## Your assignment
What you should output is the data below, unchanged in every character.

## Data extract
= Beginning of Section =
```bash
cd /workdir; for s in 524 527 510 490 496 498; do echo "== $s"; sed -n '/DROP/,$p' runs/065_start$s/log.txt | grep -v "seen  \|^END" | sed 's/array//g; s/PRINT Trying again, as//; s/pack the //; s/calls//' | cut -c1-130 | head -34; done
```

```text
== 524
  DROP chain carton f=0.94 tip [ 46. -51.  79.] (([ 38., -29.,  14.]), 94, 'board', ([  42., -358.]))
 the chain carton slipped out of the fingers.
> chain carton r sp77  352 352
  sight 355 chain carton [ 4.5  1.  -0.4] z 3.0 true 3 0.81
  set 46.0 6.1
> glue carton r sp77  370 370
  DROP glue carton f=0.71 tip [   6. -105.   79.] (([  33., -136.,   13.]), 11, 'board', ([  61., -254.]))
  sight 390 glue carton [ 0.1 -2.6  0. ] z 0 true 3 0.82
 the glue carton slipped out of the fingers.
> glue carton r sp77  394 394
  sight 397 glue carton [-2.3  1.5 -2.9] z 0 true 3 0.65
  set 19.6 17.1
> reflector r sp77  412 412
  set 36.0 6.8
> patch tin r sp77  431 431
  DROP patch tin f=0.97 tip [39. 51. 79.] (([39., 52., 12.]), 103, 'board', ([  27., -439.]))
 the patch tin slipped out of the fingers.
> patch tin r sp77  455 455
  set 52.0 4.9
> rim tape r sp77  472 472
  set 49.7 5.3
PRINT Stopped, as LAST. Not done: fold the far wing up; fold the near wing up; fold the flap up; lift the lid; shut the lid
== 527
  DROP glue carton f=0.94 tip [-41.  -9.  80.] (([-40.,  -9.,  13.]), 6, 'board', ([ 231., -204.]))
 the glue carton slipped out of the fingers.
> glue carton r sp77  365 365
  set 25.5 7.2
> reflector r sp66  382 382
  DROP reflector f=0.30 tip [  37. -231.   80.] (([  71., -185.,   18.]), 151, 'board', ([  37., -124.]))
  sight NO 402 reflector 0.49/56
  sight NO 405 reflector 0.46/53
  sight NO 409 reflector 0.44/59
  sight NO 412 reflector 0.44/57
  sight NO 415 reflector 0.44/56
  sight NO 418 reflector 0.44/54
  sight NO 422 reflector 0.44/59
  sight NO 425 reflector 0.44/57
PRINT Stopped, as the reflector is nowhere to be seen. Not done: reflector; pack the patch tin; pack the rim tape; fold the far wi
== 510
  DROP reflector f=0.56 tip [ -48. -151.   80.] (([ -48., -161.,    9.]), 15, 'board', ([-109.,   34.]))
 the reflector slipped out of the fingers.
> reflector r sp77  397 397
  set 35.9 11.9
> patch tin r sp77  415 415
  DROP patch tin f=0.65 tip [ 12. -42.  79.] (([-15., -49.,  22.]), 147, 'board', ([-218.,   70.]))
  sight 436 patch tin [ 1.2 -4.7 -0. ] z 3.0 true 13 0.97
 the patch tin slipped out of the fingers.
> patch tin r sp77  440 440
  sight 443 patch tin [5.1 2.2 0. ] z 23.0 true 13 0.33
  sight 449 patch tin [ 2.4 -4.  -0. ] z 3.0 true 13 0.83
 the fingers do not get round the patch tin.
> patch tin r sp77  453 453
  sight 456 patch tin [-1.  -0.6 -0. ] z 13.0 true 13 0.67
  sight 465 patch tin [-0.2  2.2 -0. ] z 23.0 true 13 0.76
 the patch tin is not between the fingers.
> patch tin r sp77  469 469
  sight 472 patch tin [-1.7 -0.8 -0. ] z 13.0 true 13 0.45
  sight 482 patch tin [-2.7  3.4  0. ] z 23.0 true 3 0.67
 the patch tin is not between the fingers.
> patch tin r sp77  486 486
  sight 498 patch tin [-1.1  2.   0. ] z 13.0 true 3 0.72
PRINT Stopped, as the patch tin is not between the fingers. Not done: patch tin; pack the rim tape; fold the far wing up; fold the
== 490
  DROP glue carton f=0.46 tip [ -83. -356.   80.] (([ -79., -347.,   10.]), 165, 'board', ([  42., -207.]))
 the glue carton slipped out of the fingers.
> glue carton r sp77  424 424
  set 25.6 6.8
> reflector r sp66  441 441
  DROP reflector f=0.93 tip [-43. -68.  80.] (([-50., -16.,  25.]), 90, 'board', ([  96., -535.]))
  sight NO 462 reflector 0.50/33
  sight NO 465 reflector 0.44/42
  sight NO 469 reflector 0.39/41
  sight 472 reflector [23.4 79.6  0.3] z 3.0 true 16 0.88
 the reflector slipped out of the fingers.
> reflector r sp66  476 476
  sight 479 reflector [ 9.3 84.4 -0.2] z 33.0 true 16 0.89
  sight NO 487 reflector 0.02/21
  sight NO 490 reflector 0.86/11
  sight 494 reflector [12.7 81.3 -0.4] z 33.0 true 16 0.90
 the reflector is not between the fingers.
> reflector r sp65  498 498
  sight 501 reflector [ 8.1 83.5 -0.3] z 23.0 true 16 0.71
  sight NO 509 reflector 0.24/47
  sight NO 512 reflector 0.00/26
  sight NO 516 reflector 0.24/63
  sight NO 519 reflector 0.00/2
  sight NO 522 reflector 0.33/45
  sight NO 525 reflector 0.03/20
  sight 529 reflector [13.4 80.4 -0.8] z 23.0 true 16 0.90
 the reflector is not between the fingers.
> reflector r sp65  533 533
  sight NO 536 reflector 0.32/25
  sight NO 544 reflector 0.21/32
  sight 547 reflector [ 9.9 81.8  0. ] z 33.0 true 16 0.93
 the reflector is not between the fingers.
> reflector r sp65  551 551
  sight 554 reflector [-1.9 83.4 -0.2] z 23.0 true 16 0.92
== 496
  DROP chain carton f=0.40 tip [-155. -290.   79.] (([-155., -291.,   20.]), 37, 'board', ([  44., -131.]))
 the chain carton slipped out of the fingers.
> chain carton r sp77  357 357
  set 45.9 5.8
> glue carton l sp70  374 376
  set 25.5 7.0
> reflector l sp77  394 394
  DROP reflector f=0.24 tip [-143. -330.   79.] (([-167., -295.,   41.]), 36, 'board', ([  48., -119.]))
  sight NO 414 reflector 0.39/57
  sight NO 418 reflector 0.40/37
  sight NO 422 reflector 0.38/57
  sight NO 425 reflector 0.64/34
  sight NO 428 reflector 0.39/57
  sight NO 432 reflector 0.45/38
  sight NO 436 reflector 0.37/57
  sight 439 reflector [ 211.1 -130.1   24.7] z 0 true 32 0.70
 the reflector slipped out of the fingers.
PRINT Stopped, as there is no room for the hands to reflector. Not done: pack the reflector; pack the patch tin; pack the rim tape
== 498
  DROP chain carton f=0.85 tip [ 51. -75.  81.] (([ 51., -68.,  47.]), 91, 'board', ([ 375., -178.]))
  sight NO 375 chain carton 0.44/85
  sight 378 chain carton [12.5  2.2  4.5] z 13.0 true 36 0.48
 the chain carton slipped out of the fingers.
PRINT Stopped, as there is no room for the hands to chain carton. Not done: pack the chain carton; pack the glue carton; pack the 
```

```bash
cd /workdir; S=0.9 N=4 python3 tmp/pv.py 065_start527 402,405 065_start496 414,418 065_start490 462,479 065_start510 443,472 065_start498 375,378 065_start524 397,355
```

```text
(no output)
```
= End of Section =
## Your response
```bash
cd /workdir; for s in 524 527 510 490 496 498; do echo "== $s"; sed -n '/DROP/,$p' runs/065_start$s/log.txt | grep -v "seen  \|^END" | sed 's/array//g; s/PRINT Trying again, as//; s/pack the //; s/calls//' | cut -c1-130 | head -34; done
```

```text
== 524
  DROP chain carton f=0.94 tip [ 46. -51.  79.] (([ 38., -29.,  14.]), 94, 'board', ([  42., -358.]))
 the chain carton slipped out of the fingers.
> chain carton r sp77  352 352
  sight 355 chain carton [ 4.5  1.  -0.4] z 3.0 true 3 0.81
  set 46.0 6.1
> glue carton r sp77  370 370
  DROP glue carton f=0.71 tip [   6. -105.   79.] (([  33., -136.,   13.]), 11, 'board', ([  61., -254.]))
  sight 390 glue carton [ 0.1 -2.6  0. ] z 0 true 3 0.82
 the glue carton slipped out of the fingers.
> glue carton r sp77  394 394
  sight 397 glue carton [-2.3  1.5 -2.9] z 0 true 3 0.65
  set 19.6 17.1
> reflector r sp77  412 412
  set 36.0 6.8
> patch tin r sp77  431 431
  DROP patch tin f=0.97 tip [39. 51. 79.] (([39., 52., 12.]), 103, 'board', ([  27., -439.]))
 the patch tin slipped out of the fingers.
> patch tin r sp77  455 455
  set 52.0 4.9
> rim tape r sp77  472 472
  set 49.7 5.3
PRINT Stopped, as LAST. Not done: fold the far wing up; fold the near wing up; fold the flap up; lift the lid; shut the lid
== 527
  DROP glue carton f=0.94 tip [-41.  -9.  80.] (([-40.,  -9.,  13.]), 6, 'board', ([ 231., -204.]))
 the glue carton slipped out of the fingers.
> glue carton r sp77  365 365
  set 25.5 7.2
> reflector r sp66  382 382
  DROP reflector f=0.30 tip [  37. -231.   80.] (([  71., -185.,   18.]), 151, 'board', ([  37., -124.]))
  sight NO 402 reflector 0.49/56
  sight NO 405 reflector 0.46/53
  sight NO 409 reflector 0.44/59
  sight NO 412 reflector 0.44/57
  sight NO 415 reflector 0.44/56
  sight NO 418 reflector 0.44/54
  sight NO 422 reflector 0.44/59
  sight NO 425 reflector 0.44/57
PRINT Stopped, as the reflector is nowhere to be seen. Not done: reflector; pack the patch tin; pack the rim tape; fold the far wi
== 510
  DROP reflector f=0.56 tip [ -48. -151.   80.] (([ -48., -161.,    9.]), 15, 'board', ([-109.,   34.]))
 the reflector slipped out of the fingers.
> reflector r sp77  397 397
  set 35.9 11.9
> patch tin r sp77  415 415
  DROP patch tin f=0.65 tip [ 12. -42.  79.] (([-15., -49.,  22.]), 147, 'board', ([-218.,   70.]))
  sight 436 patch tin [ 1.2 -4.7 -0. ] z 3.0 true 13 0.97
 the patch tin slipped out of the fingers.
> patch tin r sp77  440 440
  sight 443 patch tin [5.1 2.2 0. ] z 23.0 true 13 0.33
  sight 449 patch tin [ 2.4 -4.  -0. ] z 3.0 true 13 0.83
 the fingers do not get round the patch tin.
> patch tin r sp77  453 453
  sight 456 patch tin [-1.  -0.6 -0. ] z 13.0 true 13 0.67
  sight 465 patch tin [-0.2  2.2 -0. ] z 23.0 true 13 0.76
 the patch tin is not between the fingers.
> patch tin r sp77  469 469
  sight 472 patch tin [-1.7 -0.8 -0. ] z 13.0 true 13 0.45
  sight 482 patch tin [-2.7  3.4  0. ] z 23.0 true 3 0.67
 the patch tin is not between the fingers.
> patch tin r sp77  486 486
  sight 498 patch tin [-1.1  2.   0. ] z 13.0 true 3 0.72
PRINT Stopped, as the patch tin is not between the fingers. Not done: patch tin; pack the rim tape; fold the far wing up; fold the
== 490
  DROP glue carton f=0.46 tip [ -83. -356.   80.] (([ -79., -347.,   10.]), 165, 'board', ([  42., -207.]))
 the glue carton slipped out of the fingers.
> glue carton r sp77  424 424
  set 25.6 6.8
> reflector r sp66  441 441
  DROP reflector f=0.93 tip [-43. -68.  80.] (([-50., -16.,  25.]), 90, 'board', ([  96., -535.]))
  sight NO 462 reflector 0.50/33
  sight NO 465 reflector 0.44/42
  sight NO 469 reflector 0.39/41
  sight 472 reflector [23.4 79.6  0.3] z 3.0 true 16 0.88
 the reflector slipped out of the fingers.
> reflector r sp66  476 476
  sight 479 reflector [ 9.3 84.4 -0.2] z 33.0 true 16 0.89
  sight NO 487 reflector 0.02/21
  sight NO 490 reflector 0.86/11
  sight 494 reflector [12.7 81.3 -0.4] z 33.0 true 16 0.90
 the reflector is not between the fingers.
> reflector r sp65  498 498
  sight 501 reflector [ 8.1 83.5 -0.3] z 23.0 true 16 0.71
  sight NO 509 reflector 0.24/47
  sight NO 512 reflector 0.00/26
  sight NO 516 reflector 0.24/63
  sight NO 519 reflector 0.00/2
  sight NO 522 reflector 0.33/45
  sight NO 525 reflector 0.03/20
  sight 529 reflector [13.4 80.4 -0.8] z 23.0 true 16 0.90
 the reflector is not between the fingers.
> reflector r sp65  533 533
  sight NO 536 reflector 0.32/25
  sight NO 544 reflector 0.21/32
  sight 547 reflector [ 9.9 81.8  0. ] z 33.0 true 16 0.93
 the reflector is not between the fingers.
> reflector r sp65  551 551
  sight 554 reflector [-1.9 83.4 -0.2] z 23.0 true 16 0.92
== 496
  DROP chain carton f=0.40 tip [-155. -290.   79.] (([-155., -291.,   20.]), 37, 'board', ([  44., -131.]))
 the chain carton slipped out of the fingers.
> chain carton r sp77  357 357
  set 45.9 5.8
> glue carton l sp70  374 376
  set 25.5 7.0
> reflector l sp77  394 394
  DROP reflector f=0.24 tip [-143. -330.   79.] (([-167., -295.,   41.]), 36, 'board', ([  48., -119.]))
  sight NO 414 reflector 0.39/57
  sight NO 418 reflector 0.40/37
  sight NO 422 reflector 0.38/57
  sight NO 425 reflector 0.64/34
  sight NO 428 reflector 0.39/57
  sight NO 432 reflector 0.45/38
  sight NO 436 reflector 0.37/57
  sight 439 reflector [ 211.1 -130.1   24.7] z 0 true 32 0.70
 the reflector slipped out of the fingers.
PRINT Stopped, as there is no room for the hands to reflector. Not done: pack the reflector; pack the patch tin; pack the rim tape
== 498
  DROP chain carton f=0.85 tip [ 51. -75.  81.] (([ 51., -68.,  47.]), 91, 'board', ([ 375., -178.]))
  sight NO 375 chain carton 0.44/85
  sight 378 chain carton [12.5  2.2  4.5] z 13.0 true 36 0.48
 the chain carton slipped out of the fingers.
PRINT Stopped, as there is no room for the hands to chain carton. Not done: pack the chain carton; pack the glue carton; pack the 
```

```bash
cd /workdir; S=0.9 N=4 python3 tmp/pv.py 065_start527 402,405 065_start496 414,418 065_start490 462,479 065_start510 443,472 065_start498 375,378 065_start524 397,355
```

```text
(no output)
```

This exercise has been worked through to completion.